En parallèle, le mouvement syndical écope : « Les syndicats sont attaqués au moment où il y a un impératif de solidarité internationale renouvelé, parce qu’on ne peut plus penser les réponses à la crise dans un contexte uniquement national. » Il y a également une forte délocalisation de l’industrie manufacturière et les économies régionales souffrent de l’installation de géants comme Wal-Mart. Les travailleurs vivent dans la précarité et, sur le plan financier, les bulles spéculatives se multiplient.

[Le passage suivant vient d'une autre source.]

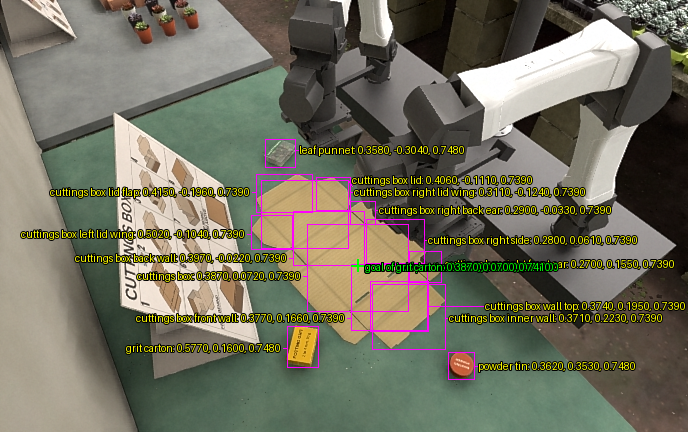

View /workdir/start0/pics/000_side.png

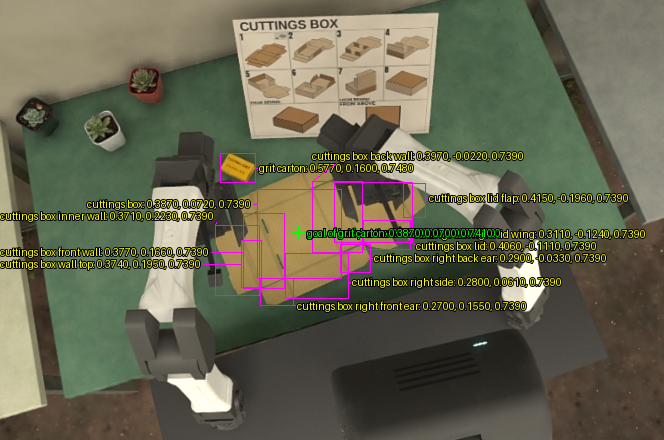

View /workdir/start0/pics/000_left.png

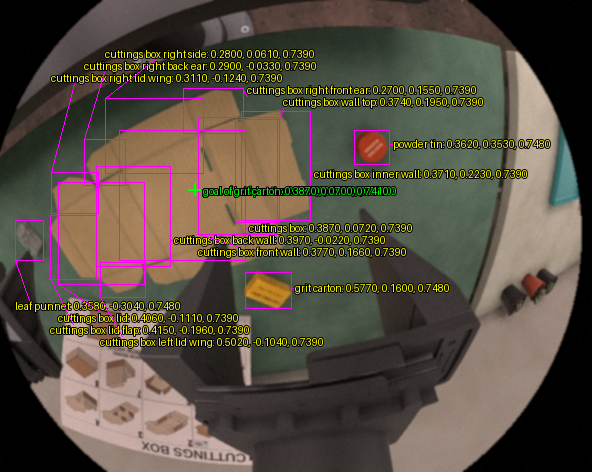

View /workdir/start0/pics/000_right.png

Les voies à emprunter pour en sortir

Le sociologue pose le constat que la crise est effectivement loin d’être finie et, questionné sur l’après-crise et les changements à apporter, il y va de ce diagnostic qui laisse voir la nécessité de la recherche d’un meilleur équilibre : « C’est une question fondamentalement de rapport de force. En comparaison avec la situation antérieure du New Deal entre le capitalisme et le mouvement ouvrier, le rapport de force a été inversé ; il y a un affaiblissement des mouvements sociaux et des organismes de réglementation dans nos sociétés ; à cet égard, les États-Unis sont l’exemple par excellence. »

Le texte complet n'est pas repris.